崔恩浩扫过掌心已经被汗水打湿的起爆器,没有说话。
赛克继续说道:“给他们一个机会,也给你自己一个机会。”
“在这之前,我遇见了一个人,在他的帮助下,我见到了摄政王,也见到了梅洛尔亲王,所以,请相信,我可以帮助你,也有能力帮助你。”
崔恩浩重新攥紧手上的枪,嘴角露出一丝绝望的笑:“我真的非常感激您,然而,这里是‘那赛罗’,是图拉蒙亲王的地盘……”
“退一万步讲,即便你真能帮助我讨回公道,其他人呢?像我这样的人还有好多好多,你帮的过来吗?所谓法律,不过是套在我们这种人脖子上的枷锁,它救不了我们。”
这次轮到赛克沉默。
崔恩浩说的很对,他与唐方成为朋友,与摄政王殿下有了交集,他甚至被律盟的伙伴寄予厚望,但又能如何?
他可以帮助许多人,却无法拯救更多人。
便在这时,舱壁上的电话铃响起。崔恩浩慢慢走过去,按下接听键。
显示器上光影一闪,空港负责人冷峻的脸庞出现在二人面前。
“崔恩浩,你可知劫持客机是怎样的重罪?为什么这么做。”
这种话对于一个萌生死志的人而言,不会带来任何效果。所以,崔恩浩的脸色没有半分变化,平静说道:“我知道。”

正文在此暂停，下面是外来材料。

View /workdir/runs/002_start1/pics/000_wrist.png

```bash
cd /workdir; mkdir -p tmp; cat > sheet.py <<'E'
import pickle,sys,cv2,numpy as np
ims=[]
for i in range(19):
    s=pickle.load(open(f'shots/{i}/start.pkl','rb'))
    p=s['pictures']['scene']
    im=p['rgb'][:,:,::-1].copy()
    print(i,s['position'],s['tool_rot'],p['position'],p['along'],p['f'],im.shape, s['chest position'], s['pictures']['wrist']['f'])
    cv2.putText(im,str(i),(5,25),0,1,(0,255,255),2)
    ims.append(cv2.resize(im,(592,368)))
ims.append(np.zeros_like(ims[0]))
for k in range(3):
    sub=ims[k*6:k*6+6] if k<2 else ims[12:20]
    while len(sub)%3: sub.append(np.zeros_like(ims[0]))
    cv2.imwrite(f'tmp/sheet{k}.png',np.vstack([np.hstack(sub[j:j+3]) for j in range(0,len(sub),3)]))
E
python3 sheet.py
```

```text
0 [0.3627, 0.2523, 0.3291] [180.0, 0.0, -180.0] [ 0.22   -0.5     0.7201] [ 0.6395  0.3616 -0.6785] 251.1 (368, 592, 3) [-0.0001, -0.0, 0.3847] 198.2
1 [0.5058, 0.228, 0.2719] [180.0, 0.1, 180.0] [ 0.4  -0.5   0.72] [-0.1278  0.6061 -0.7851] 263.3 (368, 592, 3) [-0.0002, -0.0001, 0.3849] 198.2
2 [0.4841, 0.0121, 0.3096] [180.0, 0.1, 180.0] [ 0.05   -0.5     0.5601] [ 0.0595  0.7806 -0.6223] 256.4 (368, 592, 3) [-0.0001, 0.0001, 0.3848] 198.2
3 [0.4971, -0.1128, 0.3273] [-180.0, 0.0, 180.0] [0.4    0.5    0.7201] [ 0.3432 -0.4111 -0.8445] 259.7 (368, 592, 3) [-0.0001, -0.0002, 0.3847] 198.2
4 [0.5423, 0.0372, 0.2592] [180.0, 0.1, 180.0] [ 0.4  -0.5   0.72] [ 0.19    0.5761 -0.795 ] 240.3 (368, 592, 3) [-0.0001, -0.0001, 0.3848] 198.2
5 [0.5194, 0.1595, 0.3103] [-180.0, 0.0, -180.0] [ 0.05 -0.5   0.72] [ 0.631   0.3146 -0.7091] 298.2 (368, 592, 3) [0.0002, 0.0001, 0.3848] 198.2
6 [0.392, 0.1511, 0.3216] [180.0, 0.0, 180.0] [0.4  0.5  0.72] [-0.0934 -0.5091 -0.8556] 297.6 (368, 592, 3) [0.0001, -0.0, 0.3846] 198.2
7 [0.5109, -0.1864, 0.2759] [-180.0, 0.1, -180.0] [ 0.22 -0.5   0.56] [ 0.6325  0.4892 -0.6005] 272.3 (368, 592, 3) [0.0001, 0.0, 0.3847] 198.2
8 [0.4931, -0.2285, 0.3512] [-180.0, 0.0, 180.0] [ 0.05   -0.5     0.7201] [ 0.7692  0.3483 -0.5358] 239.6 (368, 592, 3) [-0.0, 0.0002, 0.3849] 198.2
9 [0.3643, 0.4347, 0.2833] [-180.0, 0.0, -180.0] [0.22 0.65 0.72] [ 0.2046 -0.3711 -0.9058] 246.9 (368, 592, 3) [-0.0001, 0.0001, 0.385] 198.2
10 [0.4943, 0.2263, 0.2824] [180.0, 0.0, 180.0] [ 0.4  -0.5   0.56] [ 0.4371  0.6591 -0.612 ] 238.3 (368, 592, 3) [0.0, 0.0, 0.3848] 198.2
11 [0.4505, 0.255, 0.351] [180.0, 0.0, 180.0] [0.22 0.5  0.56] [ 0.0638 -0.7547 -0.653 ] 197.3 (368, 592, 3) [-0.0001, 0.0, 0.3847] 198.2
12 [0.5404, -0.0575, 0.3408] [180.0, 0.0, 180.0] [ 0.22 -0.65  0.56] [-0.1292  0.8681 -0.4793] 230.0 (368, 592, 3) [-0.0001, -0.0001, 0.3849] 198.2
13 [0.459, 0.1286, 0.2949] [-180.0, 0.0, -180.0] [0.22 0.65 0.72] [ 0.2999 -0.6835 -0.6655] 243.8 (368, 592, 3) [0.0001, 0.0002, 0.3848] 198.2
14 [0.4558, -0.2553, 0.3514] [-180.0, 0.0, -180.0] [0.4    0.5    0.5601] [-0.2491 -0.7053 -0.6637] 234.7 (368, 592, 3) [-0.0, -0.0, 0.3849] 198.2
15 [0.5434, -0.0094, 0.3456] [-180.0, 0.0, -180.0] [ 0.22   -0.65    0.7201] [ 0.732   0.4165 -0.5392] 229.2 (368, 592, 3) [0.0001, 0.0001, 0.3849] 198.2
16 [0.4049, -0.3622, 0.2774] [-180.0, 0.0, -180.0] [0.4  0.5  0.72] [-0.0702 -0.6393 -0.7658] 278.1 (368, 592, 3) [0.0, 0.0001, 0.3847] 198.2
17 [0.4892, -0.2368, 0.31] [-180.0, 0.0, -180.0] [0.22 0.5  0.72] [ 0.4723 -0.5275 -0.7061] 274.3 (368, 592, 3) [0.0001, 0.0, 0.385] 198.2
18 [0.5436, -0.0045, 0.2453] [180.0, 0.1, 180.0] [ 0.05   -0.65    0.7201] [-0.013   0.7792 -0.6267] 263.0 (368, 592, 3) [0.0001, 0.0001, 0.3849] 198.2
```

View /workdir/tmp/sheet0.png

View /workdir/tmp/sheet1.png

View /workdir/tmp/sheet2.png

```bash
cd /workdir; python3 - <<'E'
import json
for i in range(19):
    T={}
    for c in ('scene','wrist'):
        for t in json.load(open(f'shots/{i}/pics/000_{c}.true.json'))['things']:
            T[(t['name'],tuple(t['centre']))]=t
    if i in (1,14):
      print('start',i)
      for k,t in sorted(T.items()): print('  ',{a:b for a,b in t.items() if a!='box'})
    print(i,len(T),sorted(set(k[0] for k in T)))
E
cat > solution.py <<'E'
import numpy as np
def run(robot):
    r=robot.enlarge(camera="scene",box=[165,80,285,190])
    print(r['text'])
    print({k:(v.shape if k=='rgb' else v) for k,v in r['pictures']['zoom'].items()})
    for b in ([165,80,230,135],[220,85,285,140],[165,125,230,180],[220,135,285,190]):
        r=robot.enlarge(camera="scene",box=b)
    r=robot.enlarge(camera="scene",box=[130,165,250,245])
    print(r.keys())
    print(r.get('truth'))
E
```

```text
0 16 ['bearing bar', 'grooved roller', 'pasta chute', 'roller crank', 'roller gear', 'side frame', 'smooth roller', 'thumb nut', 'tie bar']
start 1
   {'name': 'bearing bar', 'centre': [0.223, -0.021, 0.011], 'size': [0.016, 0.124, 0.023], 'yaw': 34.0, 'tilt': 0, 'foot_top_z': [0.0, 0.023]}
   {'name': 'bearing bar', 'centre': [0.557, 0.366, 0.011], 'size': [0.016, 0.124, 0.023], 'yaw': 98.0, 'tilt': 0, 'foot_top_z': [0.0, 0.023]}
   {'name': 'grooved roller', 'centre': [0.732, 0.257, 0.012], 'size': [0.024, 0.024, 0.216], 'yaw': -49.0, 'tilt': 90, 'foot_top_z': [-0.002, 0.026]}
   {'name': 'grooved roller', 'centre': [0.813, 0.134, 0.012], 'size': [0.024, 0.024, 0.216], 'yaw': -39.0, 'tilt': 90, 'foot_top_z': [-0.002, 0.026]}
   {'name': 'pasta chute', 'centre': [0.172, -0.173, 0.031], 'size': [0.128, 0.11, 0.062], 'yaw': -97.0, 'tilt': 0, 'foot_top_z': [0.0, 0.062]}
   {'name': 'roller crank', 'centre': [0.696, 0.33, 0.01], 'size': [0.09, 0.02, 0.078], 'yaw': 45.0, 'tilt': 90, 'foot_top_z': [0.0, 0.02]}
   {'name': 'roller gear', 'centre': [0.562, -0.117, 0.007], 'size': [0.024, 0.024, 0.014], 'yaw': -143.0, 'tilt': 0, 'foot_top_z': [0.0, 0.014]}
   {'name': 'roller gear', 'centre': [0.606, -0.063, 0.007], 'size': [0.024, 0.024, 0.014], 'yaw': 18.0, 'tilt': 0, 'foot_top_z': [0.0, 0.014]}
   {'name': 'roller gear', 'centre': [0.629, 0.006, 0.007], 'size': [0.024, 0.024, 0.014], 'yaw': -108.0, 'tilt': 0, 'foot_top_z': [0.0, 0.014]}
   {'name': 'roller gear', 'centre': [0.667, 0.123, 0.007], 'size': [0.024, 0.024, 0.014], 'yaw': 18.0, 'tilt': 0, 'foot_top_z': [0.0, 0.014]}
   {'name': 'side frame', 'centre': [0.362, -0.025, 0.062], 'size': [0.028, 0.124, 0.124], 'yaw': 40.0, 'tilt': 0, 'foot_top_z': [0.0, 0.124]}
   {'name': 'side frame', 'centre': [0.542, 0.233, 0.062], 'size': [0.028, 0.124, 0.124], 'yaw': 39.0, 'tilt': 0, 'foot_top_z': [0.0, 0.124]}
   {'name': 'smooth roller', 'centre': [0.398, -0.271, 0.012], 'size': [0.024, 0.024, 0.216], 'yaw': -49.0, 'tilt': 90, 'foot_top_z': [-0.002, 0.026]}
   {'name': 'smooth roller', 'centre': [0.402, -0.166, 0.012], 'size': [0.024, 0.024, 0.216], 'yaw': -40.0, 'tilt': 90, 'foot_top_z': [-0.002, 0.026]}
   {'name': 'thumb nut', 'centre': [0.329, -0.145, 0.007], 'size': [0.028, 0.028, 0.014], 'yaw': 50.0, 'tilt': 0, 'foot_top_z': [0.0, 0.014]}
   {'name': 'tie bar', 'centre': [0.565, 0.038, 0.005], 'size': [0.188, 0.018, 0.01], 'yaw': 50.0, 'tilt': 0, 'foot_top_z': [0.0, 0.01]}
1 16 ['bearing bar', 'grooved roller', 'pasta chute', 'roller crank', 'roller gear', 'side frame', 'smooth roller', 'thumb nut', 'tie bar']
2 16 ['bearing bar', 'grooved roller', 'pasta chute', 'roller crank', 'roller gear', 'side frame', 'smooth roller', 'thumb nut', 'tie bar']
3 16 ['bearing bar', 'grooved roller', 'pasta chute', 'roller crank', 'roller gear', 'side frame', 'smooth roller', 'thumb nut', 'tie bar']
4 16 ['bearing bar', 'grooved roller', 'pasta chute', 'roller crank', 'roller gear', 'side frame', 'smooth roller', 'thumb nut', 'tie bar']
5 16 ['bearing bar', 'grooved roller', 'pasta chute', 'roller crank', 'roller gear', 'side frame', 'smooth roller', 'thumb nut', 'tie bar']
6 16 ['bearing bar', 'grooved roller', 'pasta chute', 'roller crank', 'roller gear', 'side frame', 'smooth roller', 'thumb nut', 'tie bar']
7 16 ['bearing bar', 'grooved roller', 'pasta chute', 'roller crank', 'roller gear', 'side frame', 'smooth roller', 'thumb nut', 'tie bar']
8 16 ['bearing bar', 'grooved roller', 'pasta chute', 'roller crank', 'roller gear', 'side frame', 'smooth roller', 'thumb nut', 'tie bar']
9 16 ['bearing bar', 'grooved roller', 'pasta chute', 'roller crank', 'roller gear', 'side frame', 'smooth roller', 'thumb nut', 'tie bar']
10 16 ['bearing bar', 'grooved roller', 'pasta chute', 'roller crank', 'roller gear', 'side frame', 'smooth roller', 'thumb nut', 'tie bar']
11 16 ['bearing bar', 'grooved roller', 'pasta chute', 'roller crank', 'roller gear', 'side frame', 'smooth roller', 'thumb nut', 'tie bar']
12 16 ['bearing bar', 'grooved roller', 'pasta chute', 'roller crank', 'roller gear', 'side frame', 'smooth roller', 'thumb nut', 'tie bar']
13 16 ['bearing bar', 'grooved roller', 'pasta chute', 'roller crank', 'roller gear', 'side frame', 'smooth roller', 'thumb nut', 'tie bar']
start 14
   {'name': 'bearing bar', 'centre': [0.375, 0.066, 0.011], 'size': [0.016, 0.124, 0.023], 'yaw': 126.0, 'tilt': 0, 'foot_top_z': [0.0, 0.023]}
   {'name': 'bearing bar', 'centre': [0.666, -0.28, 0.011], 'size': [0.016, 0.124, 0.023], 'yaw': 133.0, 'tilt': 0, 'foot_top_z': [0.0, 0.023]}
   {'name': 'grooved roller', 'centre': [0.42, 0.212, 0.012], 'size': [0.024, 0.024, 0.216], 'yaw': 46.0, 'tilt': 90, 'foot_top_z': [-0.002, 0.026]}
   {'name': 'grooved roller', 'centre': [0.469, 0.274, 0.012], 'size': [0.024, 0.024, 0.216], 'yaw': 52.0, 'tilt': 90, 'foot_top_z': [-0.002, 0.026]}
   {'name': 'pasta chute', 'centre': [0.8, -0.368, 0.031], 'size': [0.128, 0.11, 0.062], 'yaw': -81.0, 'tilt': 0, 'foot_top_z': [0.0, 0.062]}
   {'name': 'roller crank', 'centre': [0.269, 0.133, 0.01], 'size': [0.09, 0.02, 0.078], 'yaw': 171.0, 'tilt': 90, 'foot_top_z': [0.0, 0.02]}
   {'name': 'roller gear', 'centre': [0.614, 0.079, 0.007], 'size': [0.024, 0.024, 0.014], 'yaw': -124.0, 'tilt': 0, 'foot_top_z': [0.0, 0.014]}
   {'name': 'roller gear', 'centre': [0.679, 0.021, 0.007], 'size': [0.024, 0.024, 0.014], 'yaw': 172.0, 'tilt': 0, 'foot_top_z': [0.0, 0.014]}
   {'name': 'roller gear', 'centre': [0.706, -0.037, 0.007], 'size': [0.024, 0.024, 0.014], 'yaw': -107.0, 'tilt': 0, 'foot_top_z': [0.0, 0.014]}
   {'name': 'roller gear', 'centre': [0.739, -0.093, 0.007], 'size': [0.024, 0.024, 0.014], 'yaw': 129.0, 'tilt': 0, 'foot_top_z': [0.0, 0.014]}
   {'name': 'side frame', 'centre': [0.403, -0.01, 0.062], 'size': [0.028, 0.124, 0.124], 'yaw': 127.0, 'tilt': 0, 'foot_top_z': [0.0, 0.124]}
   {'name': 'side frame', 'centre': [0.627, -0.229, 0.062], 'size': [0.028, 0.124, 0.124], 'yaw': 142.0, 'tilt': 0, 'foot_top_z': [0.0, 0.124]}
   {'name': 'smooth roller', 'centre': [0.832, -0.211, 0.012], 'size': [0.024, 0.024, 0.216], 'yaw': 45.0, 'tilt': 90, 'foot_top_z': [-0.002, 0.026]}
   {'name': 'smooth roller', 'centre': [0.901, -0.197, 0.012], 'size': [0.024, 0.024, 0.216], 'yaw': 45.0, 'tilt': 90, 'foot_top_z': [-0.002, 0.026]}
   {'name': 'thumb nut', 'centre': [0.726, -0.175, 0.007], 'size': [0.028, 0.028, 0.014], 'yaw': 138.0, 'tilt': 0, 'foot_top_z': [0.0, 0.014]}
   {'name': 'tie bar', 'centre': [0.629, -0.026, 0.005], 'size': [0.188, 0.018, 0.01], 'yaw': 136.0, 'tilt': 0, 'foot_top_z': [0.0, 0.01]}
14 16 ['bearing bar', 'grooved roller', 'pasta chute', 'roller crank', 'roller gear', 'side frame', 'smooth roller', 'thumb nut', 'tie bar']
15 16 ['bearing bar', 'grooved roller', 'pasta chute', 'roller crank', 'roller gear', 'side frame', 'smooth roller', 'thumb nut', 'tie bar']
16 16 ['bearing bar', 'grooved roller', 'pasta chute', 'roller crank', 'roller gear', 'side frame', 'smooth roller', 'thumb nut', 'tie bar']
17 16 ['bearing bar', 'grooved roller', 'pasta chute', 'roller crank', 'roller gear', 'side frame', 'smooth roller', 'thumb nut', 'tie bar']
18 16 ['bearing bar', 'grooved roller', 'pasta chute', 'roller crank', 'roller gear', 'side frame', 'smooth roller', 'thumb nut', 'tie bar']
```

空港负责人厉色说道:“立刻停止劫机行为,或可争取宽大处理。”
崔恩浩说道:“莱斯克,你就是为说这些话才联络我的吗?”
他的嘴角泛起一抹嘲讽的笑容,望着莱斯克的脸像在看马戏团哗众取宠的小丑……曾几何时,那张脸在空港所有员工面前是权力的象征,是恐惧的代名词。
但是当他把生死置之度外以后,发现那张老脸是如此丑陋,如此令人厌恶,如此无足轻重,与一头只会乱咬乱吠的老狗没有什么分别。
赛克想了想,决定先离开头等舱,等崔恩浩与莱斯克讲过条件,看能不能说服他放弃劫机行为。
但是当他指指普通舱,打算离开的时候,崔恩浩忽然叫住他:“不要走,我想请您做一个见证者。”
赛克收回已经迈出的脚步,一脸不解的样子。
崔恩浩没有回应他的疑问,扭头看向莱斯克。
“我要见甘加达斯市市长。”
“你要见市长?”莱斯克皱眉说道:“为什么?”
“要他道歉,当着媒体的面,像那些遭受不公正待遇的人道歉。”
“荒谬!”莱斯克说道:“市长大人怎么可以向一个恐怖分子道歉,这绝不可能。”
崔恩浩还没有说话,赛克走到摄像头范围内,冷然说道:“为什么不可能?难道整艘客机几百人的性命还没有一句道歉重要?”
“还有,他为什么不能对一个恐怖分子道歉?崔恩浩的行为是不对,这并不能掩盖他所遭遇的不公,如果市长有地方做错,为什么不能道歉?”